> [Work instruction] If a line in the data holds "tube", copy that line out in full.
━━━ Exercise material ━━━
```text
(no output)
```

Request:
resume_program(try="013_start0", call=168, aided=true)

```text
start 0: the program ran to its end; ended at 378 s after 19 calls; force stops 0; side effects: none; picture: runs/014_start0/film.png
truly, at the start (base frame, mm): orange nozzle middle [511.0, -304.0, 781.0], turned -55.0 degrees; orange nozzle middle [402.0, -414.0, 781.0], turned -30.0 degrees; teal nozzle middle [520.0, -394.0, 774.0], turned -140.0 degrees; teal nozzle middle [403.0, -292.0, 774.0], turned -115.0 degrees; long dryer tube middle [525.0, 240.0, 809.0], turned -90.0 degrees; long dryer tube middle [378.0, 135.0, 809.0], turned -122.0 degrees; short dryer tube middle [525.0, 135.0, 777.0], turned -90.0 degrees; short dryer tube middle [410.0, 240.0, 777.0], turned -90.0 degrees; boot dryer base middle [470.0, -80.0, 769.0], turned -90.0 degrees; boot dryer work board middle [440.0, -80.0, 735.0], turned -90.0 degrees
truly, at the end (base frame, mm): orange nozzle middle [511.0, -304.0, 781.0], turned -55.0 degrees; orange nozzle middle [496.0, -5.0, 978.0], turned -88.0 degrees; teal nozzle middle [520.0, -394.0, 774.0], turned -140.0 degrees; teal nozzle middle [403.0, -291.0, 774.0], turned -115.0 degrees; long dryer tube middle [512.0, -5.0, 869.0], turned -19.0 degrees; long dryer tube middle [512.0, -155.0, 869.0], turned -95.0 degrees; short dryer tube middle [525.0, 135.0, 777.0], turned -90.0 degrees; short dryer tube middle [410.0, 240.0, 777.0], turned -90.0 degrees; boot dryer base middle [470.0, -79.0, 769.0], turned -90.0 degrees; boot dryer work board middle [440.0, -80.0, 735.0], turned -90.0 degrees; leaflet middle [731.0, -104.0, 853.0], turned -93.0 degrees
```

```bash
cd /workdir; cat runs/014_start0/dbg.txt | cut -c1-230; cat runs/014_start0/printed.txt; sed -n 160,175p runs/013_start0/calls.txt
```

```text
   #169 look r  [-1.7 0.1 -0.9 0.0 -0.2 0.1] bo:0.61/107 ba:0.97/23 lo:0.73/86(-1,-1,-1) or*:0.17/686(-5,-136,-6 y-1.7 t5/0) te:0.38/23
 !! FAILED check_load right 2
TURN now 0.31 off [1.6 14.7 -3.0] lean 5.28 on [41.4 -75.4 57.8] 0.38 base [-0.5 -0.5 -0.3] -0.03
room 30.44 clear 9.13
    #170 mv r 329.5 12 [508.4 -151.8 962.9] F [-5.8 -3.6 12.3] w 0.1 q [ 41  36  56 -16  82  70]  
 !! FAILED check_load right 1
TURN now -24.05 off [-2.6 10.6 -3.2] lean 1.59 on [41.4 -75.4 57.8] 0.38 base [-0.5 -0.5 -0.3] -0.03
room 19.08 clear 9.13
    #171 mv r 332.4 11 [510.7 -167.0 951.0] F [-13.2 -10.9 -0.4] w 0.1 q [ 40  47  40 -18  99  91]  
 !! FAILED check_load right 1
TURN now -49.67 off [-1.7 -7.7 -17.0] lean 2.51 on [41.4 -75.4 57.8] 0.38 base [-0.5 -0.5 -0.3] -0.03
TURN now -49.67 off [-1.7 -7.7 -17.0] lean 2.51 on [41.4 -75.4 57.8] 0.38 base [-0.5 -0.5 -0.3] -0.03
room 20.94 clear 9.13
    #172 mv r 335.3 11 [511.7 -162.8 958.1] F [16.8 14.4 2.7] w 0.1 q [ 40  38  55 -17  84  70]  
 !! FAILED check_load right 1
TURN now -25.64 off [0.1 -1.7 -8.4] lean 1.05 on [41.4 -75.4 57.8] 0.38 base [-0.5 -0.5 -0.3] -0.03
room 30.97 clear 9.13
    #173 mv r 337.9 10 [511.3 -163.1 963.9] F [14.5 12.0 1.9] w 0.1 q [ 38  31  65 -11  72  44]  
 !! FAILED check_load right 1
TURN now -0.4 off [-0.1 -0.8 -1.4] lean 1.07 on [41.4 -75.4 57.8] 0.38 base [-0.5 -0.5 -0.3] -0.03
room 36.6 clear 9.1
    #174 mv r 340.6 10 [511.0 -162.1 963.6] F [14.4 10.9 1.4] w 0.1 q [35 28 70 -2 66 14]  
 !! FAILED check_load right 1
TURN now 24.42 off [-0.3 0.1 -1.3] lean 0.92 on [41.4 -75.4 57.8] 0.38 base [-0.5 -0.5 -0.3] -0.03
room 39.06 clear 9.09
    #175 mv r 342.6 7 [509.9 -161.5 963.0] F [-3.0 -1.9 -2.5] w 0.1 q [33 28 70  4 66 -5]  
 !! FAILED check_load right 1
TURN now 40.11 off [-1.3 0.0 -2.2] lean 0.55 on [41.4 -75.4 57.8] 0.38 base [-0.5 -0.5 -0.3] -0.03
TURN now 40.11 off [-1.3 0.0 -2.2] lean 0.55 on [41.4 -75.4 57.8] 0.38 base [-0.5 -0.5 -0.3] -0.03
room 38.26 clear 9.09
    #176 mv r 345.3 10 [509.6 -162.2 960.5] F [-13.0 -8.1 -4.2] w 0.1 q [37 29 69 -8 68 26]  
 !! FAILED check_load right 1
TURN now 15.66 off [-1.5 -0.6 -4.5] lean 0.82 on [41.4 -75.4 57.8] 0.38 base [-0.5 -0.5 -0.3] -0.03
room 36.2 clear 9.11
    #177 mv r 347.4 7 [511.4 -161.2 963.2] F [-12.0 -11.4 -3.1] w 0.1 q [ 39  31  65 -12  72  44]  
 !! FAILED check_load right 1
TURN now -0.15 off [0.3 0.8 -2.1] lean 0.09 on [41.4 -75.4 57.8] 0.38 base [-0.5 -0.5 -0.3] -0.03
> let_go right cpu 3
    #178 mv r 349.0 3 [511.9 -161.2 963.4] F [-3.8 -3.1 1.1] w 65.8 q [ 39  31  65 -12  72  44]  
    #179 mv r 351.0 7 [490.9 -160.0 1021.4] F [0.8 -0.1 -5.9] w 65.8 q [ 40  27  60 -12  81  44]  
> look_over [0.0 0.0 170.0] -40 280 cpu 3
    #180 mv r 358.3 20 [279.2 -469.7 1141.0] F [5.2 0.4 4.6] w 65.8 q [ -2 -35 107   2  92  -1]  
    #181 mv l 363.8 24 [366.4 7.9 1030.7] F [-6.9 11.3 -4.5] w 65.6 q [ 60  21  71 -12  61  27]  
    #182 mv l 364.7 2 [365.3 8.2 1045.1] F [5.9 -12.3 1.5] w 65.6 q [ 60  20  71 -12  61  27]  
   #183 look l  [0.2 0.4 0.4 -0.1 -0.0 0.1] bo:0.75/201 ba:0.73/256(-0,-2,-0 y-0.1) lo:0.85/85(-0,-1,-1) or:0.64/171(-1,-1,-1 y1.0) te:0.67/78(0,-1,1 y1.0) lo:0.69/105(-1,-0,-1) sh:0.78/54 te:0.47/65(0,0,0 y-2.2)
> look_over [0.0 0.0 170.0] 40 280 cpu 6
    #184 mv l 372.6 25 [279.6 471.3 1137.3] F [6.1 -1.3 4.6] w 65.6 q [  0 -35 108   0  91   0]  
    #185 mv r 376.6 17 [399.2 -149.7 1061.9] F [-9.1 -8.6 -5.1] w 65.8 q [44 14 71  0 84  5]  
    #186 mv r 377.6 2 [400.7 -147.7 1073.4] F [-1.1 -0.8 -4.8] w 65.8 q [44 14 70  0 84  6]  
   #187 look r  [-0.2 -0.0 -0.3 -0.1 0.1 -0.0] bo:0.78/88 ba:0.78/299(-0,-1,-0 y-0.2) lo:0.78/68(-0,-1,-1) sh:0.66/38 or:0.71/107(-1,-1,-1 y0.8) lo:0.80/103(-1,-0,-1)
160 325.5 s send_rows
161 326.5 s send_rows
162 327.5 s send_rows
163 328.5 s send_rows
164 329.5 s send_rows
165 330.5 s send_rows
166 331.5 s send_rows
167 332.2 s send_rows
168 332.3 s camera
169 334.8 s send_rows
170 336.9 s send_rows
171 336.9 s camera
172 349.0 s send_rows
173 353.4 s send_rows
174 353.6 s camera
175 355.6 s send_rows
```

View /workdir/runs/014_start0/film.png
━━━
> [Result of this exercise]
truly, at the start (base frame, mm): orange nozzle middle [511.0, -304.0, 781.0], turned -55.0 degrees; orange nozzle middle [402.0, -414.0, 781.0], turned -30.0 degrees; teal nozzle middle [520.0, -394.0, 774.0], turned -140.0 degrees; teal nozzle middle [403.0, -292.0, 774.0], turned -115.0 degrees; long dryer tube middle [525.0, 240.0, 809.0], turned -90.0 degrees; long dryer tube middle [378.0, 135.0, 809.0], turned -122.0 degrees; short dryer tube middle [525.0, 135.0, 777.0], turned -90.0 degrees; short dryer tube middle [410.0, 240.0, 777.0], turned -90.0 degrees; boot dryer base middle [470.0, -80.0, 769.0], turned -90.0 degrees; boot dryer work board middle [440.0, -80.0, 735.0], turned -90.0 degrees
truly, at the end (base frame, mm): orange nozzle middle [511.0, -304.0, 781.0], turned -55.0 degrees; orange nozzle middle [496.0, -5.0, 978.0], turned -88.0 degrees; teal nozzle middle [520.0, -394.0, 774.0], turned -140.0 degrees; teal nozzle middle [403.0, -291.0, 774.0], turned -115.0 degrees; long dryer tube middle [512.0, -5.0, 869.0], turned -19.0 degrees; long dryer tube middle [512.0, -155.0, 869.0], turned -95.0 degrees; short dryer tube middle [525.0, 135.0, 777.0], turned -90.0 degrees; short dryer tube middle [410.0, 240.0, 777.0], turned -90.0 degrees; boot dryer base middle [470.0, -79.0, 769.0], turned -90.0 degrees; boot dryer work board middle [440.0, -80.0, 735.0], turned -90.0 degrees; leaflet middle [731.0, -104.0, 853.0], turned -93.0 degrees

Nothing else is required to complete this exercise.